Hallo zusammen, leider habe ich nichts bzw. nichts Aktuelles gefunden. Zu meinen Problemen mit der Sparkasse Essen:

  1. Girokonto (Online, monatl. Grundgebühr 2,50 €)

    • persönlich aufgelöst am 7.7.11 (Aufgrund Öffnungs- und Arbeitszeiten ging es nicht eher)
    • Bank verlangte 2,50 €, da der Monat begonnen hat

    Ist das rechtens? In den AGB's und im Preisaushang konnte ich nirgends etwas finden, dass die monatl. Grundgebühr zum Schluss anteilig/nicht anteilig gezahlt werden muss. Der Bankangestellte war ebenfalls ratlos, verlangte aber das Geld.
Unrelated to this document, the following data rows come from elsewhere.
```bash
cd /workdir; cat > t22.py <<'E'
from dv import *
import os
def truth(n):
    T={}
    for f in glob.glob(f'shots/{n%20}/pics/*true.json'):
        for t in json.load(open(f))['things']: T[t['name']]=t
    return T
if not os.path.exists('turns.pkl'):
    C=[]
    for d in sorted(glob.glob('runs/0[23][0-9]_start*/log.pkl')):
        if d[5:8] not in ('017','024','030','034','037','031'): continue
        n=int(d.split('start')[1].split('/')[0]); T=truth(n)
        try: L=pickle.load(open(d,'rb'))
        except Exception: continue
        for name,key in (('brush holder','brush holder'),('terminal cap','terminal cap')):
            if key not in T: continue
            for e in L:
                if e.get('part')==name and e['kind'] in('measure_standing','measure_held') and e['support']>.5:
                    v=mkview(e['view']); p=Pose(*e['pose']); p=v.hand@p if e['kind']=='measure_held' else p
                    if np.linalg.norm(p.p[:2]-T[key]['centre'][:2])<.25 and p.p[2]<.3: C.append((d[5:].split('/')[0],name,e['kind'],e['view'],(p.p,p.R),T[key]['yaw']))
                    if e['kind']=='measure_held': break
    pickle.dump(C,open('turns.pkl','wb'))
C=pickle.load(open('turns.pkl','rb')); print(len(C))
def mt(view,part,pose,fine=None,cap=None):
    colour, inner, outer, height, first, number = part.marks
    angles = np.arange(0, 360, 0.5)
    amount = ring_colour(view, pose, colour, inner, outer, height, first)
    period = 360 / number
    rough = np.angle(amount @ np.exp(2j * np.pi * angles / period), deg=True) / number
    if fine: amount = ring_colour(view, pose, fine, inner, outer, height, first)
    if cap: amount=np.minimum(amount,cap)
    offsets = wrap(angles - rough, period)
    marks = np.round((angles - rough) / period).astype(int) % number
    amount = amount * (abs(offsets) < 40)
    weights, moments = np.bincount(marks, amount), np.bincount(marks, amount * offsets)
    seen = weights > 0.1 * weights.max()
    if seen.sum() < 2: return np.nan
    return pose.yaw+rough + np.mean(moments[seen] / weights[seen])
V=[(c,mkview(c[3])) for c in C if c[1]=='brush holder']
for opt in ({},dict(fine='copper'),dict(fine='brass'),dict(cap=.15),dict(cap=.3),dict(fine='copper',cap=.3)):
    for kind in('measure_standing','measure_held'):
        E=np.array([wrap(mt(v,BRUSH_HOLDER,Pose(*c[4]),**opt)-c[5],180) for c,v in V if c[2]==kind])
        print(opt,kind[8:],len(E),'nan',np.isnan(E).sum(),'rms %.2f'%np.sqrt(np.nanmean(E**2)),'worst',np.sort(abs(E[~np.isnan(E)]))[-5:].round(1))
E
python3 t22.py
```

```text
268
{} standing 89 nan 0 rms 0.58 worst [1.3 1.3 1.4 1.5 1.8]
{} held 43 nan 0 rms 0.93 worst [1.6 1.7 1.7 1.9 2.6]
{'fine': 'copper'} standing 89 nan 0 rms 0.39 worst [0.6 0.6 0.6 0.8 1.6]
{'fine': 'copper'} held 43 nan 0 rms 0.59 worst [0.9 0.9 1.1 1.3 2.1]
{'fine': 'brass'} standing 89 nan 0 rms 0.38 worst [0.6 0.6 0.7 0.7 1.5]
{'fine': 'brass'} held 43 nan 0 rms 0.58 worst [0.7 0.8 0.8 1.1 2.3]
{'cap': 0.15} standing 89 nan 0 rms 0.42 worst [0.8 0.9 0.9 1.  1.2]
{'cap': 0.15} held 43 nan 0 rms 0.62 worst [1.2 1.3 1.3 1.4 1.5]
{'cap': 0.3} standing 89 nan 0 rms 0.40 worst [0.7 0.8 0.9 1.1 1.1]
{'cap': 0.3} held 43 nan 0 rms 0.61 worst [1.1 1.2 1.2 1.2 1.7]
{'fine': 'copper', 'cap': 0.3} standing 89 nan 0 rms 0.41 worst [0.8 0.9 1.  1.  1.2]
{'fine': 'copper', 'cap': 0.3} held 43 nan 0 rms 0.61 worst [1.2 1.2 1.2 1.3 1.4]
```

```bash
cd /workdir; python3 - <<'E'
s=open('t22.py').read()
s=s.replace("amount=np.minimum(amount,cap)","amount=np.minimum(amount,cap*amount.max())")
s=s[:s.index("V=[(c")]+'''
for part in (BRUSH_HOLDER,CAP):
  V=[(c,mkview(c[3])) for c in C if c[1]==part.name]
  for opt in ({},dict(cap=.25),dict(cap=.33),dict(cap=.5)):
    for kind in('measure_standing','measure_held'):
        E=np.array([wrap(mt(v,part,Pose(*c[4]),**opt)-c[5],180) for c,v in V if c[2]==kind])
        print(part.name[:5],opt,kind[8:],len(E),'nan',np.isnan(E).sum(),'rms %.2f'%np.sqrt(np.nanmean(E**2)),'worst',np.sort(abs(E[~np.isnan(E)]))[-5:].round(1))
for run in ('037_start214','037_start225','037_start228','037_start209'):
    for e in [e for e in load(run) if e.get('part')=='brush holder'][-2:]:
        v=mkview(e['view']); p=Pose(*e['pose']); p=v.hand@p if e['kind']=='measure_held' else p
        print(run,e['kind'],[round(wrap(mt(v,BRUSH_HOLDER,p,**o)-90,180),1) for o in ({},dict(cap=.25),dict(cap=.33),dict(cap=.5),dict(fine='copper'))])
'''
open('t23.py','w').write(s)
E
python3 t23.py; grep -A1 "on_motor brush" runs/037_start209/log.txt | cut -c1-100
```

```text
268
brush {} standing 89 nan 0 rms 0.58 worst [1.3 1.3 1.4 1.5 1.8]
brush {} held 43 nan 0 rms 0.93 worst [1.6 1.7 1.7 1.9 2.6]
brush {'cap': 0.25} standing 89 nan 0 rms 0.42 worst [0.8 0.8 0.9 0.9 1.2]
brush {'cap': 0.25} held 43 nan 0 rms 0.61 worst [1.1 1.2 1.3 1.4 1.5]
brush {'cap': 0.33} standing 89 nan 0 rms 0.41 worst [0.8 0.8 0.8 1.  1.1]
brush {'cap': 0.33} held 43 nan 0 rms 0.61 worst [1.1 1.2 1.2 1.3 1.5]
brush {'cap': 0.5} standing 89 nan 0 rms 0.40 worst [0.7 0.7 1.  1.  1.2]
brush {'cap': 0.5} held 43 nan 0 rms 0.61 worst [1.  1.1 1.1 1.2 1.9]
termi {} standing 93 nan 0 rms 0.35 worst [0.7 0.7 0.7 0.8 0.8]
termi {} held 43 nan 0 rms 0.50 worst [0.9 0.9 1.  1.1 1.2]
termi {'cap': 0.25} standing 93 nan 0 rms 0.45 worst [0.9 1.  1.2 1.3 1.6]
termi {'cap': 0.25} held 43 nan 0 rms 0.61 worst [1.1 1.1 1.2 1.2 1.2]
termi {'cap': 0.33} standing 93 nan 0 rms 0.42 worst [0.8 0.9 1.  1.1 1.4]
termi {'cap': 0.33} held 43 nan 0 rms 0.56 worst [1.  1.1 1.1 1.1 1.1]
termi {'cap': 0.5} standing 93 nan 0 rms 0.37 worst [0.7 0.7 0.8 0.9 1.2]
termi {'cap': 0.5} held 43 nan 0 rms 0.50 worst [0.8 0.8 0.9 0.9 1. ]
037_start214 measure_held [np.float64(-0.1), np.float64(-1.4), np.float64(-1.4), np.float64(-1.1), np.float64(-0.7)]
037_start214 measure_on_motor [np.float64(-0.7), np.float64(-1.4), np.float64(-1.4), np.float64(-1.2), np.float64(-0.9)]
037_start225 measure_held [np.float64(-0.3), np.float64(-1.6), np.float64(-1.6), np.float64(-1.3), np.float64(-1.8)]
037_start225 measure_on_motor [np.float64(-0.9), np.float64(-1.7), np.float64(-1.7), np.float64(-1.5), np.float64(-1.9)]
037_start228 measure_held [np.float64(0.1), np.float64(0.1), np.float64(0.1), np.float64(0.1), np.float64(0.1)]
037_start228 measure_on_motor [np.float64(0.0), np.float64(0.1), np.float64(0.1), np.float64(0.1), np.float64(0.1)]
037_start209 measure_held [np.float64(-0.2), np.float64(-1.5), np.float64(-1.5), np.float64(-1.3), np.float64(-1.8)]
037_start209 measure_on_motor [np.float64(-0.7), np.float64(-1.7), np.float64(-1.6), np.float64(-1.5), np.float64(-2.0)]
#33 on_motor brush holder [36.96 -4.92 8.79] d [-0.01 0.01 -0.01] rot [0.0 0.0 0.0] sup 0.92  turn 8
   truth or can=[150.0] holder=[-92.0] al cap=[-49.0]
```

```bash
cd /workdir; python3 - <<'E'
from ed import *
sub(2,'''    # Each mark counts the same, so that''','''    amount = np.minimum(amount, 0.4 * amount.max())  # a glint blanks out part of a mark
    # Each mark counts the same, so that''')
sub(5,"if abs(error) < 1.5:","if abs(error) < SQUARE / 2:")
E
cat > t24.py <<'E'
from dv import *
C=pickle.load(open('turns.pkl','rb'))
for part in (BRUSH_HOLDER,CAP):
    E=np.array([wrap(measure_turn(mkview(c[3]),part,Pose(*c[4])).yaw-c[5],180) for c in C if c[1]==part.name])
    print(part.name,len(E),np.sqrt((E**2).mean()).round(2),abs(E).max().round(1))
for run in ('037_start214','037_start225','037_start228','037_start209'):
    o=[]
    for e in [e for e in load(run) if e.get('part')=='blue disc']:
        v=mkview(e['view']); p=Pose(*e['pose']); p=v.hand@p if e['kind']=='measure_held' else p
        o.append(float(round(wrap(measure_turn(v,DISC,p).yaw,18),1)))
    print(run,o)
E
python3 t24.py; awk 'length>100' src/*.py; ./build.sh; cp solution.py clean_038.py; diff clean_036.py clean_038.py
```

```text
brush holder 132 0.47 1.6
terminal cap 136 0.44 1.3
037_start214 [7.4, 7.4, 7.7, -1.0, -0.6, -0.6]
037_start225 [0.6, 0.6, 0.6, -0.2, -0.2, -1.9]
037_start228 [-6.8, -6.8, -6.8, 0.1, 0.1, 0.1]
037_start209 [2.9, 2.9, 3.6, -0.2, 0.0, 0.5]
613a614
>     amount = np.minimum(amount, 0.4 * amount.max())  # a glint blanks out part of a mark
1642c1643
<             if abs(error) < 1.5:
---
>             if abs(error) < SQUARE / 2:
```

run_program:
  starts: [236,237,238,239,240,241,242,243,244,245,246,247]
  2. Kreditkarte (normale Mastercard, Jahresgebühr 20 €)

    • Kartenantrag gestellt: 14.07.2009
    • 07.08.2009 Jahresbeitrag von 20 € abgebucht
    • 07.07.2010 Jahresbeitrag von 20 € abgebucht
    • Karte gekündigt und in Filiale vernichten lassen: 07.07.2011
    • vom neuen Girokonto (habe ich bei Kündigung nicht angegeben!) am 15.7.11 20 € abgebucht

Ist auch das rechtens? Die letzte Jahresgebühr ist noch komplett fällig?

Naiv wie ich war, habe ich mich vorher immer auf die Aussagen verschiedener Berater verlassen, dass ich die Kreditkarte zu jeder Zeit einfach einreichen kann, es gäbe keine Kündigungsfrist (ich weiß, bitte nicht weiter belehren, meist hatte ich die Unterlagen grad nicht zur Hand und ich wollt mal eben kurz eine Info).

Vielen Dank im Voraus.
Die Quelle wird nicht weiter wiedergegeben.